During construction, Gropius and his partner Meyer were under great pressure to keep up to the rhythm of work. Construction started in May 1911 based on Werner’s plans and Benscheidt wanted the factory to be running by winter of the same year. This was achieved in great part and in 1912 Gropius and Meyer were designing the interiors of the main building and secondary smaller buildings on the site. In order to pay the additional costs of Gropius’s design, Benscheidt and his American partners had decided on smaller building than the one that was actually planned.
The building that is commonly referred as the Fagus building is the main building. It was constructed in 1911 according to Werner’s plan but with the glass facades designed by Gropius and Meyer and then expanded in 1913. The Fagus building is a 40-centimeter high, dark brick base that projects from the facade by 4 centimeter. The entrance with the clock is part of the 1913 expansion. The interiors of the building, which contained mainly offices, were finished in the mid 20s. The other two big buildings on the site are the production hall and the warehouse. Both were constructed in 1911 and expanded in 1913. The production hall is a one-storey building.
The main building was erected on top of a structurally stable basement with flat caps. Nonreinforced (or compressed) concrete, mixed with pebble dashing was used for the basement walls, an unfortunate blend unable to support great individual loads. From the basement upward, the building rose in plain brickwork with reinforced wood floors. The ceilings were underpinned with a formwork shell and finished in rough-cast plaster on the services installation side.

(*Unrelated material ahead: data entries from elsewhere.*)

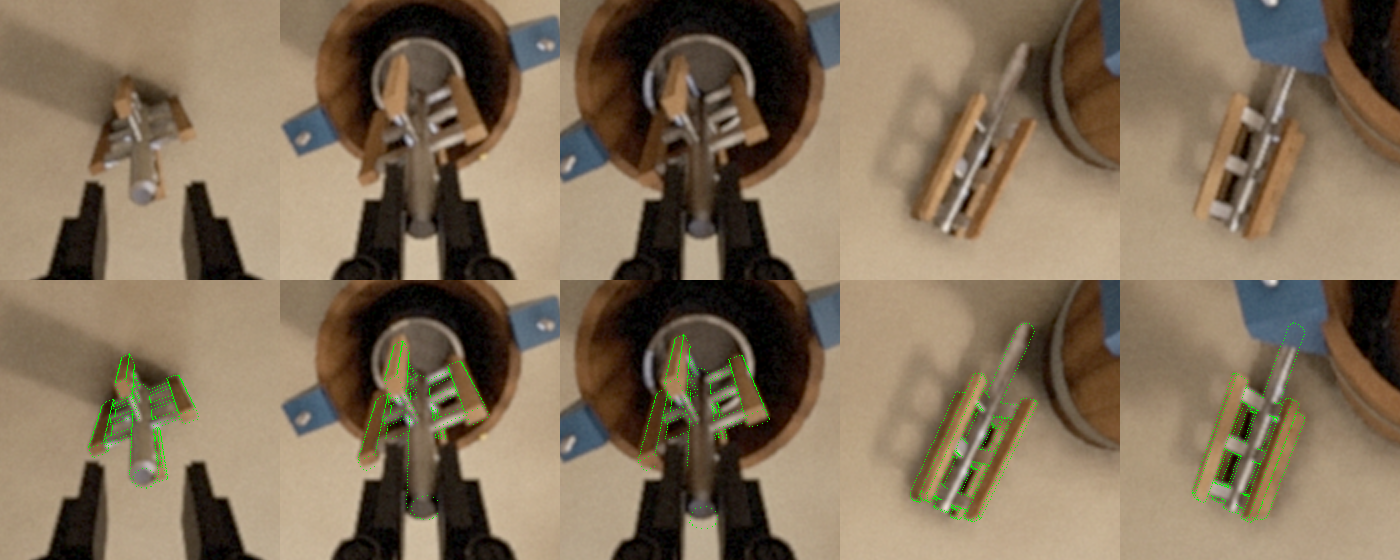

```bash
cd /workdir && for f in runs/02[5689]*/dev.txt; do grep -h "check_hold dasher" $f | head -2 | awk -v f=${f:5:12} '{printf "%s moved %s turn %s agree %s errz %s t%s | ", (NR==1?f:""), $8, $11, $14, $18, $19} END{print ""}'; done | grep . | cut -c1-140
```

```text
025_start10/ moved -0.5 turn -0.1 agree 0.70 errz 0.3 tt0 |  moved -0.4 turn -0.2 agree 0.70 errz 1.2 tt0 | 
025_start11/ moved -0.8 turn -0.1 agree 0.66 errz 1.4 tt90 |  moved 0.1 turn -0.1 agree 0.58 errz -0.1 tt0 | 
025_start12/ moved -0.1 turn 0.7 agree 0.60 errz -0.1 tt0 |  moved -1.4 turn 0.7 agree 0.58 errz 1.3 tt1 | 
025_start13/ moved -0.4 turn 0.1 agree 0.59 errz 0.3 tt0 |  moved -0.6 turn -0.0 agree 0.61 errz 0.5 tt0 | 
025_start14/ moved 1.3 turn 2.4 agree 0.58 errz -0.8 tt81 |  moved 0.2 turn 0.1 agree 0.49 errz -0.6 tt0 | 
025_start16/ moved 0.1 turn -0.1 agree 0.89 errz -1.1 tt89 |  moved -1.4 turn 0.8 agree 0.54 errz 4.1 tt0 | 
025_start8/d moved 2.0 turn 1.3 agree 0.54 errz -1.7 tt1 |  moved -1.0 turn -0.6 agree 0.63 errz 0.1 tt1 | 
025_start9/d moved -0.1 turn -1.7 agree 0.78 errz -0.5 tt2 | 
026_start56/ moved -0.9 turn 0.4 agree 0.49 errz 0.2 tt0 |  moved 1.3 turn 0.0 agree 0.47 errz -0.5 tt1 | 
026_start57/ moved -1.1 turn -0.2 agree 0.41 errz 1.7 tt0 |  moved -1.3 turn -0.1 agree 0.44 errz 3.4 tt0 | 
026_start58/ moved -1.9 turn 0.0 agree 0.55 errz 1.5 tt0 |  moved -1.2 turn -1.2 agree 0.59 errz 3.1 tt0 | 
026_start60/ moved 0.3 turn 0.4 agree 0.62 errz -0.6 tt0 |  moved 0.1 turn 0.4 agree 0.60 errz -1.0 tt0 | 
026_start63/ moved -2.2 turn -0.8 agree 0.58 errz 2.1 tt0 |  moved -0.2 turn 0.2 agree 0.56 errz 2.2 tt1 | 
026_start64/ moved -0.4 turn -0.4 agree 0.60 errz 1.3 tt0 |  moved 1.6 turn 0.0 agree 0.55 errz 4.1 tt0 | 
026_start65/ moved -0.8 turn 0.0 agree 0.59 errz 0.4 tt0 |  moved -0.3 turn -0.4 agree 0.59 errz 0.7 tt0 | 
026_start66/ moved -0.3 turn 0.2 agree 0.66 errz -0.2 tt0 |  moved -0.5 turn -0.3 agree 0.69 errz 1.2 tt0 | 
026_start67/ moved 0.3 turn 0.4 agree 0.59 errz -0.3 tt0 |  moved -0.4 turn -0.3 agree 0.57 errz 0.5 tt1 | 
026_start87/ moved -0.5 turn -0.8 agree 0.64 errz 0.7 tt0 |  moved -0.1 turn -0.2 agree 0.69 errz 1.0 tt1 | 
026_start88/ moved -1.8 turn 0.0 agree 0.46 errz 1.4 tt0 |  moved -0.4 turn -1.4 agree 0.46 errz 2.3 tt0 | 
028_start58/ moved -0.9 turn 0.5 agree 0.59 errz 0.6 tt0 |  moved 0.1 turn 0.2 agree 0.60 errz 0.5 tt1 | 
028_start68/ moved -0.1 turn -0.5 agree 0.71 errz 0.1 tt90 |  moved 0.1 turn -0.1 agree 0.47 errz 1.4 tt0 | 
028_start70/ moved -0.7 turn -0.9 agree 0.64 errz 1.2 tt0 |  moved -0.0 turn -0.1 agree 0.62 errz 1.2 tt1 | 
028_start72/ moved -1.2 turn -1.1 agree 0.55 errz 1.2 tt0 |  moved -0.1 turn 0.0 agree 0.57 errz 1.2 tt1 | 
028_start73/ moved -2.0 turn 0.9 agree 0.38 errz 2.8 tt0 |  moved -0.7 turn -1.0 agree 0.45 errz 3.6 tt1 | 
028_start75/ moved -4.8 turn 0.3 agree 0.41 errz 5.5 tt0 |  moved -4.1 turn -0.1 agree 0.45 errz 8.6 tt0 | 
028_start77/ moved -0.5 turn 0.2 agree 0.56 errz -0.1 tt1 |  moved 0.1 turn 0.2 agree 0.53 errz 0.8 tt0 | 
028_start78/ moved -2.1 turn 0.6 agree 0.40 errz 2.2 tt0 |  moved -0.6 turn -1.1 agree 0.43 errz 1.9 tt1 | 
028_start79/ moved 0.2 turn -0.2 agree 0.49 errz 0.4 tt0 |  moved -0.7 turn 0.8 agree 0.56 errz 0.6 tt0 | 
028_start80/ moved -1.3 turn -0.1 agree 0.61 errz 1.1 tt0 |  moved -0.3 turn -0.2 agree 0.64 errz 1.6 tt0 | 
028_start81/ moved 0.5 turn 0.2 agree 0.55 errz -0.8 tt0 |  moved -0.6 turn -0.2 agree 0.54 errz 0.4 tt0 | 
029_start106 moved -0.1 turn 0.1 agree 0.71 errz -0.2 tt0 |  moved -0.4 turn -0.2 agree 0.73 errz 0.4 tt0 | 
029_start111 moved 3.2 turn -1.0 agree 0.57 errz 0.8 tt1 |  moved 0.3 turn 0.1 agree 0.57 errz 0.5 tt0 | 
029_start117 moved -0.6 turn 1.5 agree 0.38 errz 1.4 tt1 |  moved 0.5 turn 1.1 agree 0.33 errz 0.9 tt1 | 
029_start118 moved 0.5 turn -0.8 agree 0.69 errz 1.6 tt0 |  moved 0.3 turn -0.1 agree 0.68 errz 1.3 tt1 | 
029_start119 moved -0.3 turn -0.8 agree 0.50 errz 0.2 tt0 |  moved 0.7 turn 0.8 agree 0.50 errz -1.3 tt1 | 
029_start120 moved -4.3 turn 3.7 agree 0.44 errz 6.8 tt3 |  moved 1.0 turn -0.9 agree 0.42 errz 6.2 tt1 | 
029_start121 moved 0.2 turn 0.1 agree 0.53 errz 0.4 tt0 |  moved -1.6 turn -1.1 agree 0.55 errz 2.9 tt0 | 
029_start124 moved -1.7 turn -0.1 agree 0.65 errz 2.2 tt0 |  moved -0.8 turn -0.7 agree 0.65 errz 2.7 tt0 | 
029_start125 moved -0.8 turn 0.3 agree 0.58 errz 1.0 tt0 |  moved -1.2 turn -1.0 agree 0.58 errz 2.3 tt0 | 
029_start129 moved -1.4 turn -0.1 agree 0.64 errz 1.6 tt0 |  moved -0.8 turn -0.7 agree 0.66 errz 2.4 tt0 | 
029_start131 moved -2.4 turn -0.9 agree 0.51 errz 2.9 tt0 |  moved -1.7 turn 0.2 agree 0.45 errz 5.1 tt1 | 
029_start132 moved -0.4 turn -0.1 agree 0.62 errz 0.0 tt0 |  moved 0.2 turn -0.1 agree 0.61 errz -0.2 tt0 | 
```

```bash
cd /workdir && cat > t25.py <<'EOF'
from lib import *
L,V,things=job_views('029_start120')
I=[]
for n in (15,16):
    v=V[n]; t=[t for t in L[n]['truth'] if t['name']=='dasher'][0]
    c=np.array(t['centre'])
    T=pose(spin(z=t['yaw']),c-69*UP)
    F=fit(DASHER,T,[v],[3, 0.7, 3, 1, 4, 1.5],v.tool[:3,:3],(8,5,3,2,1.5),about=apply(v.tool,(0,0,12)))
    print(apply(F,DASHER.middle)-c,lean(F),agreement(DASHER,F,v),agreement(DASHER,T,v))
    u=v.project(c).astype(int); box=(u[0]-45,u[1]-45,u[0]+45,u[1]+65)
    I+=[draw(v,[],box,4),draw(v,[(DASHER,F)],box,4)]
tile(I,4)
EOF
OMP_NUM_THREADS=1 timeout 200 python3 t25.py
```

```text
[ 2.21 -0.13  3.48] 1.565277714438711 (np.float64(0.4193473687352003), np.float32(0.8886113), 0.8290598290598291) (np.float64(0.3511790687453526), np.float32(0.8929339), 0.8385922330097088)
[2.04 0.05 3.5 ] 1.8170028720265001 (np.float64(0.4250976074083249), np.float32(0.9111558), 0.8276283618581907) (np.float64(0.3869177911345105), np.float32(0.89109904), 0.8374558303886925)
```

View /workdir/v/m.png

Although constructed with different systems, all of the buildings on the site give a common image and appear as a unified whole. The architects achieved this by the use of some common elements in all the buildings. The first one is the use of floor-to-ceiling glass windows on steel frames that go around the corners of the buildings without a visible (most of the time without any) structural support. The other unifying element is the use of brick. All buildings have a base of about 40 cm of black brick and the rest is built of yellow bricks.